То, что окончательные выводы Урбана носили эстетический характер, конечно, не означало, что он не уделил достаточно много внимания пересказу и рассмотрению идеологического содержания произведений. Анализ шел по двум направлениям и чаще всего, к сожалению, без обозначения связей между одной и другой сферами. По мнению критика, братья начинали с заинтересованности технологической утопией и с размышлений над достоинствами и недостатками «романтических» и «позитивистских» жизненных позиций, оставаясь к тому же под обаянием морального прагматизма. Затем создали образ коммунистического общества, а после этого у них начался зрелый период «социально-философской фантастики», когда они занялись моральными аспектами «вмешательства» людей в естественное развитие общества, стали обличать потребительское отношение к жизни, бюрократию и т. д., пропагандировать идеи самостоятельного анализа действительности и т. п.
Работа Урбана до сих пор остается наиболее серьезной. Автор учитывал публицистику и литературно-критические работы Стругацких. Он проявил гражданскую смелость, положительно упоминая о столь «скандальных» произведениях как «Сказка о Тройке» и «Обитаемый остров». Его работа была актуальна, он рассматривал в ней и «Малыша». К сожалению, критик не избежал неточностей в деталях, особенно при рассмотрении ранних произведений братьев. Не удалось ему также — как и его предшественникам — увязать их творчество со временем. Он лишь мимоходом намекал: «Все мы помним те годы…», и таким образом отмечал отсутствующие в анализе звенья.
В этом нет ничего удивительного. Трудно говорить об исторической обусловленности явления, если из-за цензурных рогаток нельзя ничего говорить об истории. Возможность исторического анализа современной литературы появилась в России лишь в последнее время. Наверняка еще появятся статьи о творчестве Стругацких и будут они совсем не такими, как написанные много лет тому назад. Первой такой ласточкой является очерк М. Амусина «Далеко ли до будущего?».
У этого автора вообще нет сомнения в том, что на Стругацких следует смотреть прежде всего как на представителей своего поколения, творчество которых — восторженное в годы XXI съезда КПСС, борющееся в шестидесятые годы, пессимистичное и переходящее в размышления о нравственности в семидесятые годы — нужно рассматривать как отзыв на общественную ситуацию времен правления Хрущева и Брежнева или (косвенно) более ранних времен. Даже художественные особенности этой прозы: создание весьма убедительного фантастического хронотопа, наличие сенсационного мотива «тайны», многочисленные элементы «литературной игры» с читателем, — в толковании Амусина вытекают из гражданских амбиций авторов, из их настроенности на то, чтобы притянуть, заинтересовать читателя, а затем развить в нем навыки самостоятельного критического анализа действительности.
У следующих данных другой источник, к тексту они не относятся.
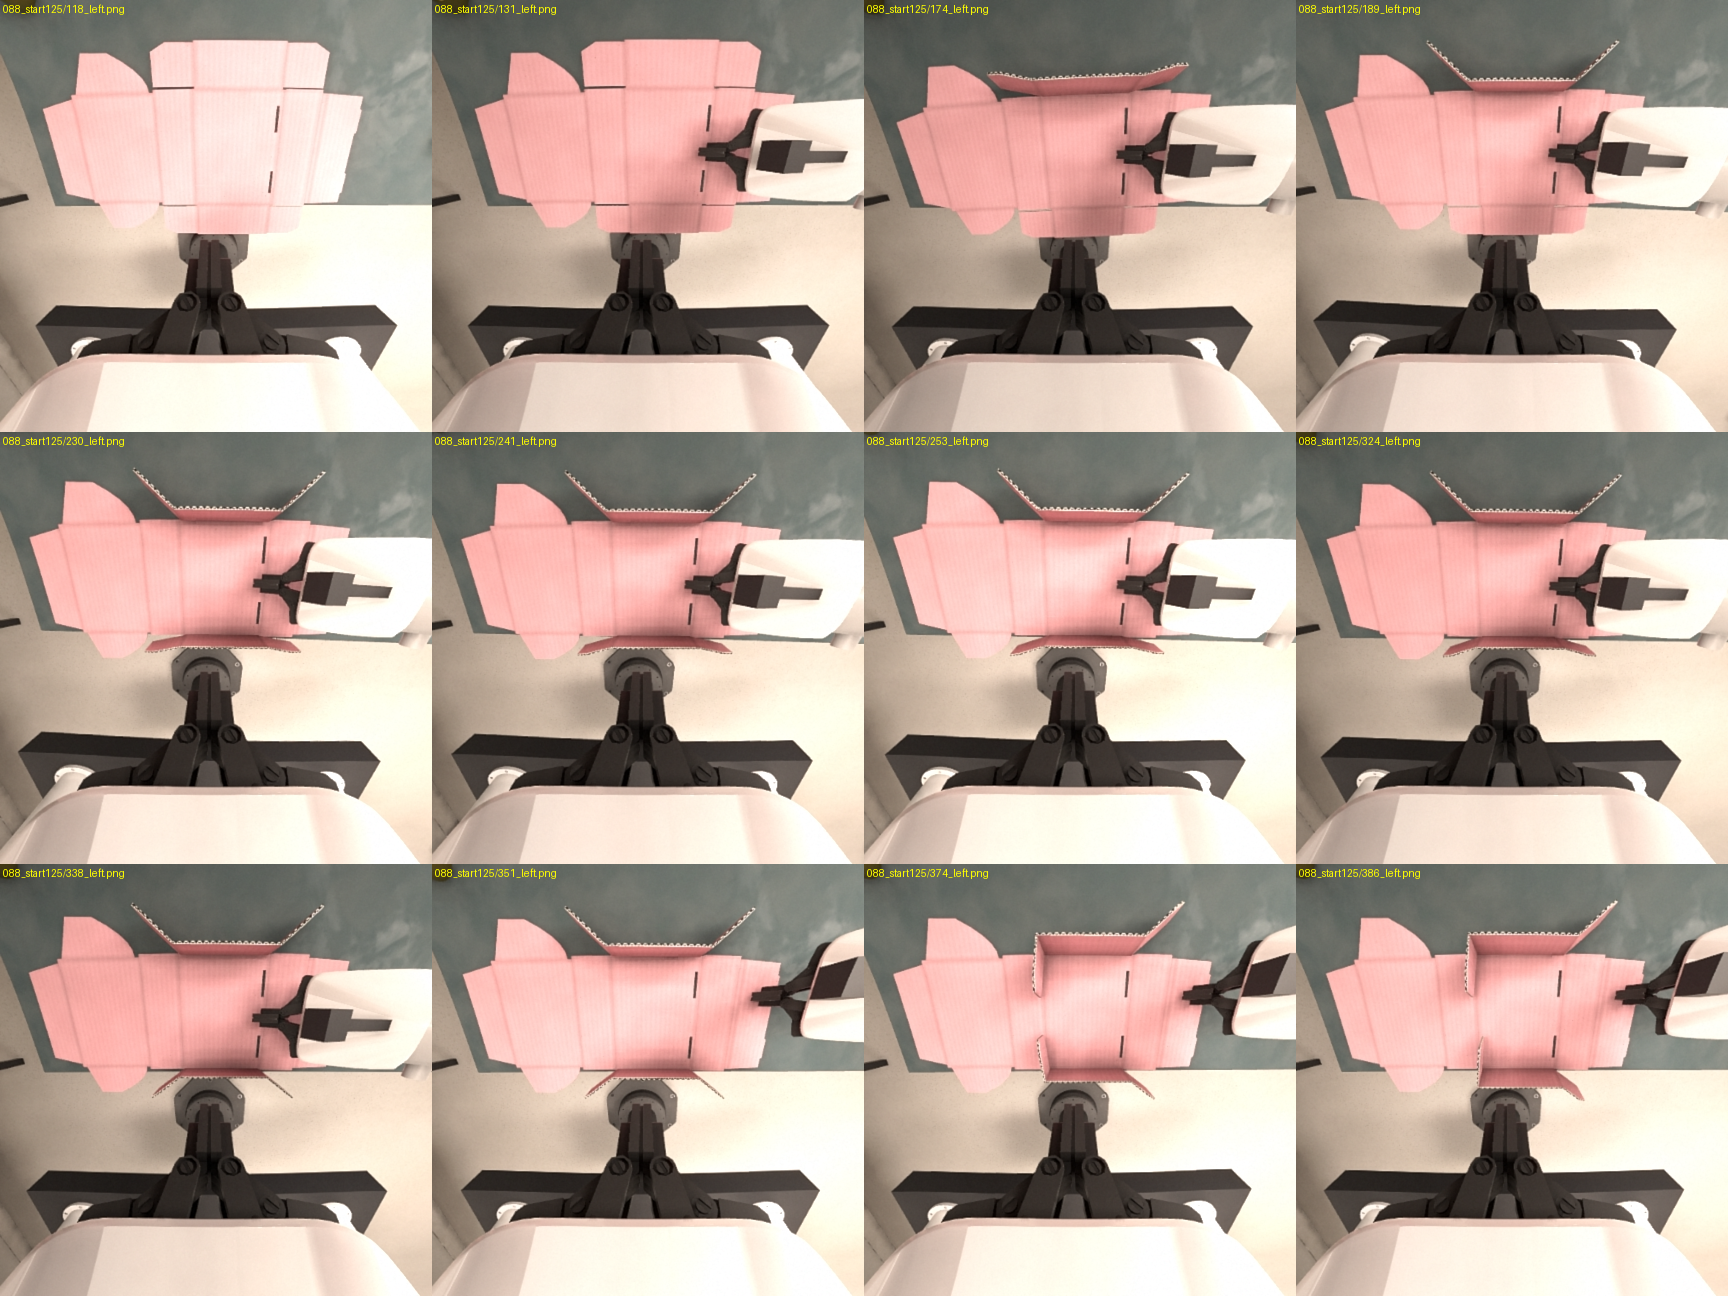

Я не буду здесь детально разбирать эту статью, а сущность представленного в нем подхода хочу показать на примере анализа «Второго нашествия марсиан». А. Шек, соцреалистический традиционалист, осуждал это произведение, так как для него оно было извращенным образом светлого грядущего. Бритиков и Урбан, соцреалисты более или менее прогрессивные, хвалят повесть, рассматривают ее как памфлет, направленный против мещанства, считают добротной реализацией одной из фантастических разновидностей. Амусин же подчеркивает, что главной мишенью в этой книге является «архаичный, дорого обходящийся обществу стиль управления, некомпетентный и недемократичный по своей сути»{{149, 155}}, а конкретно Стругацкие «обращаются к исследованию типа сознания, во многом порождаемого подобными деформациями общественных структур и механизмов», и высмеивают его с помощью героя, который попросту «убежден: в его судьбе все определяется не зависящими от него причинами, игрой внешних сил, которым приходится безропотно подчиняться»{{там же}}.